S'étant fait confirmé par les services fiscaux qu'elle répondait aux critères de « Jeune Entreprise Innovante » (JEI), une SARL appliquait en toute bonne foi les dispositions de la loi se rapportant à ce statut, en particulier celles qui prévoient que la rémunération des Gérants minoritaires de ce type de sociétés est exonérée de cotisations patronales dès lors qu'ils participent, à titre principal, au projet de recherche et de développement de leur entreprise.

Mais à l'occasion d'un contrôle, l'URSSAF fait savoir que si l'entreprise a effectivement été reconnue comme JEI sur le plan fiscal, cette appréciation porte exclusivement sur le volet fiscal du dispositif et ne lie donc pas l'URSSAF, qui est libre d'apprécier si l'entreprise peut bénéficier du volet social.

Par ailleurs, elle constate que, selon les propres déclarations du Gérant, celui-ci a consacré seulement 21 à 22 % de son temps de travail à la recherche et au développement, le reste de son temps étant principalement orienté, toujours selon ses propres déclarations, vers la gestion administrative, financière et commerciale des projets de l'entreprise.

Or, selon l'impitoyable organisme de recouvrement, l'exercice "à titre principal" d'une activité de recherche et de développement suppose que l'on y consacre au moins 50 % de son temps de travail.

Ceci n'étant pas démontré dans cette affaire, la rémunération du Gérant ne peut donc pas bénéficier de l'exonération, d'où un redressement de l 'ordre de 25.000 €.

Les tribunaux

La Cour d'appel approuve sans sourciller les conclusions de l'URSSAF et confirme donc le redressement.

Mais la Cour de cassation n'est pas du tout de cet avis.

La haute juridiction rappelle en effet que, selon le décret n° 2004-581 du 21 juin 2004, « le mandataire social est réputé participer à titre principal au projet de recherche et de développement de l'entreprise s'il exerce, en son sein, une activité de recherche ou une activité de gestion de ce projet ».

Il apparaît donc clairement, à la lecture de ce texte, qu'il importe peu que le Gérant ait consacré plus ou moins de 50 % de son temps à l'activité de recherche.

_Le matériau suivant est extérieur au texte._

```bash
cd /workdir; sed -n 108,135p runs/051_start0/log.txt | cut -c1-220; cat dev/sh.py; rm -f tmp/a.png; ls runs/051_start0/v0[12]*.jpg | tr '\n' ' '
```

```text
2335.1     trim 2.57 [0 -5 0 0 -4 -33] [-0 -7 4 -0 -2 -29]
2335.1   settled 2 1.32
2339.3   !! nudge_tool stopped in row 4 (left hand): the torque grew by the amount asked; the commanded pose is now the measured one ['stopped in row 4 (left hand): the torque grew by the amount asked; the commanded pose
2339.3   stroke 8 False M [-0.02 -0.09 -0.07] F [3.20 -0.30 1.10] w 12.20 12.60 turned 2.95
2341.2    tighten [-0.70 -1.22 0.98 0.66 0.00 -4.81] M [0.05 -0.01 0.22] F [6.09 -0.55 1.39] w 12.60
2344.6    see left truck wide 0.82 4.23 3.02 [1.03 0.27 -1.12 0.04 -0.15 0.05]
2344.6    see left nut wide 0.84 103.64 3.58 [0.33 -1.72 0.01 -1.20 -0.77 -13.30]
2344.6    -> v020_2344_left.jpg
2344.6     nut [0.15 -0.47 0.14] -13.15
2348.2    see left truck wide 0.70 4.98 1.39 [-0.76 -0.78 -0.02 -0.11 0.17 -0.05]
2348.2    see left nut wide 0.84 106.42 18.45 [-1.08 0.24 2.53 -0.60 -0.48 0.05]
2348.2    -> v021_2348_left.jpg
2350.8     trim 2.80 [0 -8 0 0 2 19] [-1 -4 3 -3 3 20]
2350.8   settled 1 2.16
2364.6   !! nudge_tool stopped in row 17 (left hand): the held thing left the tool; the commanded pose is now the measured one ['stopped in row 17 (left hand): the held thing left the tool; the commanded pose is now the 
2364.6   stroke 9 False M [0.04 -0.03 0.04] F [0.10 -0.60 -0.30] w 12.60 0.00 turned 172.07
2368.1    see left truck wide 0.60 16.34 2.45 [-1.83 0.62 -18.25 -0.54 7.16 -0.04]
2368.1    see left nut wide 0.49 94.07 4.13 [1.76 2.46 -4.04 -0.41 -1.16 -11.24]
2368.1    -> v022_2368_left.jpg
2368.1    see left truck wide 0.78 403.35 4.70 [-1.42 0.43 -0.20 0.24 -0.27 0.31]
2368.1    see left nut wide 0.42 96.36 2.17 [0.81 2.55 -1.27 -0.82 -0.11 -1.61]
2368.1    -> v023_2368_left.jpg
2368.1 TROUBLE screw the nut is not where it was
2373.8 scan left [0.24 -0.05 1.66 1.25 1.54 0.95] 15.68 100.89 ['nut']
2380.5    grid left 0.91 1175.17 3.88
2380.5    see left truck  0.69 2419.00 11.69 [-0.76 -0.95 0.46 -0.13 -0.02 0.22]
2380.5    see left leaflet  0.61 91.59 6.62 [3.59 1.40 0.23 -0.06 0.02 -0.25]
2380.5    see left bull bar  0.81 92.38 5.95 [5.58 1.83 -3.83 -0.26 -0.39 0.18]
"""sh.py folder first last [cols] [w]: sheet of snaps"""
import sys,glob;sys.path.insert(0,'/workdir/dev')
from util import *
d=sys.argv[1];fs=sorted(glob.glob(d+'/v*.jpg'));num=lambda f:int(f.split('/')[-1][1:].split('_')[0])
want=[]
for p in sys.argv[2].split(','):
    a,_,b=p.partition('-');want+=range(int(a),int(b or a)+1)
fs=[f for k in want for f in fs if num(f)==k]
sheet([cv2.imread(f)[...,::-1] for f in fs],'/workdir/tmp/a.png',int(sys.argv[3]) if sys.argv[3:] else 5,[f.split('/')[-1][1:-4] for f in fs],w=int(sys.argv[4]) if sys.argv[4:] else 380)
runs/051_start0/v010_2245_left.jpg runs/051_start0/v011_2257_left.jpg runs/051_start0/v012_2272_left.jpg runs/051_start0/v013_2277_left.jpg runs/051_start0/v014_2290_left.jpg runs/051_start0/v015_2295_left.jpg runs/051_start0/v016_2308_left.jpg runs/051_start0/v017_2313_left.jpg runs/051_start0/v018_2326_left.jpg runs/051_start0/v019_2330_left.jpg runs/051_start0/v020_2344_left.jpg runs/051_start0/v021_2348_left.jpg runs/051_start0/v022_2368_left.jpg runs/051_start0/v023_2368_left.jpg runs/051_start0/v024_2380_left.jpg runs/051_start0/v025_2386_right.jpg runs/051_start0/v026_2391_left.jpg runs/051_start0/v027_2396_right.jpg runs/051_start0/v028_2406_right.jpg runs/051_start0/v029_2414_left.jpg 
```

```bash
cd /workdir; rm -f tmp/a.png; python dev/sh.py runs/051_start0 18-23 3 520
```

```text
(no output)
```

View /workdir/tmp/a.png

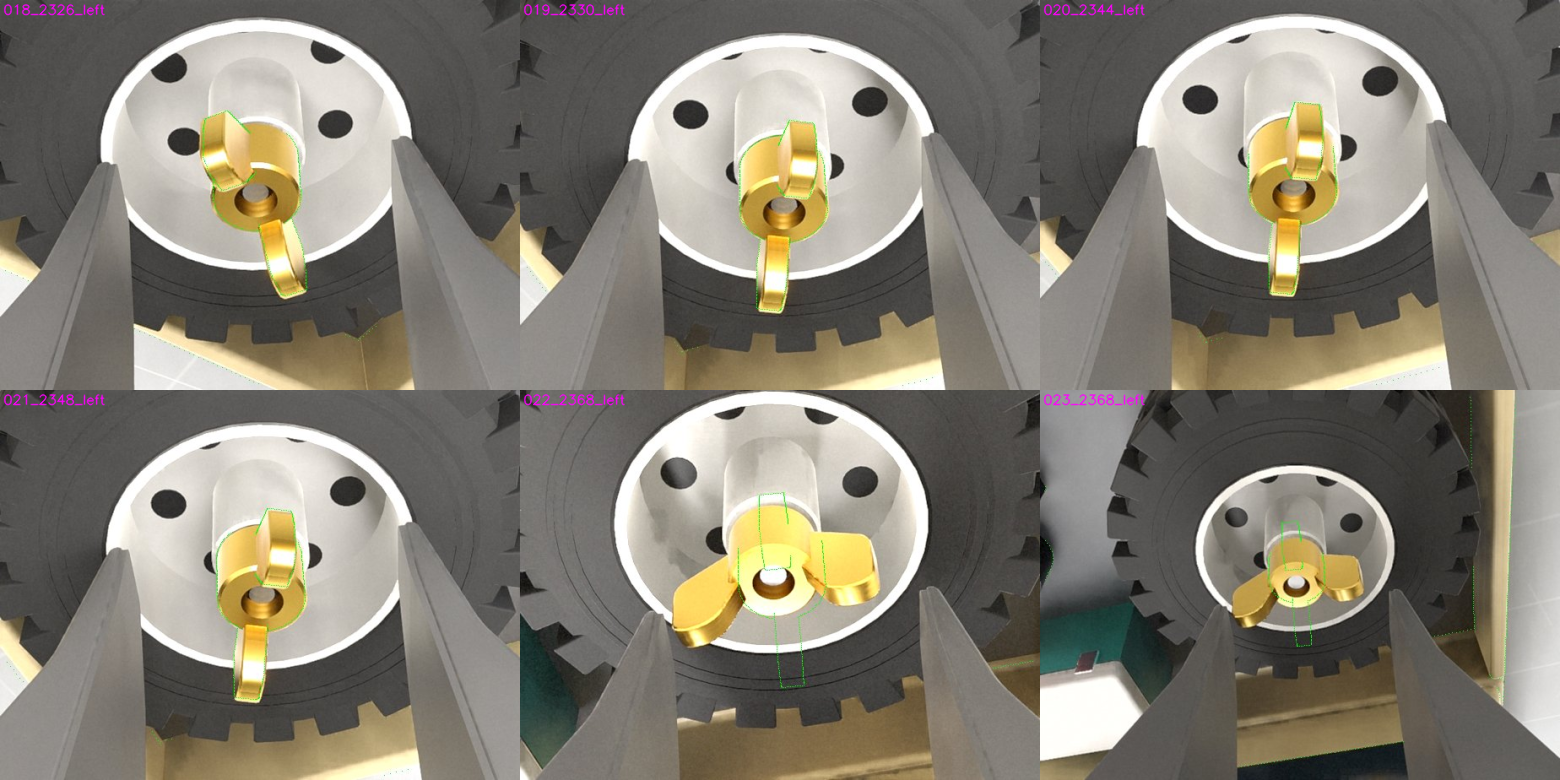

Le seul fait d'y participer suffit pour que cette participation soit réputée être exercée à titre principal.

Ainsi, en exigeant du Gérant qu'il démontre qu'il exerçait l'activité de recherche à titre principal, l'URSSAF a inversé la charge de la preuve. C'est à elle au contraire que, le cas échéant, il appartient de démontrer que le Gérant n'exerce aucune activité de recherche ou de gestion de projet au sein de l'entreprise.

Source : Cour de cassation, chambre civile 2, audience publique du 15 février 2018, pourvoi n° 16-22056. Publié au bulletin.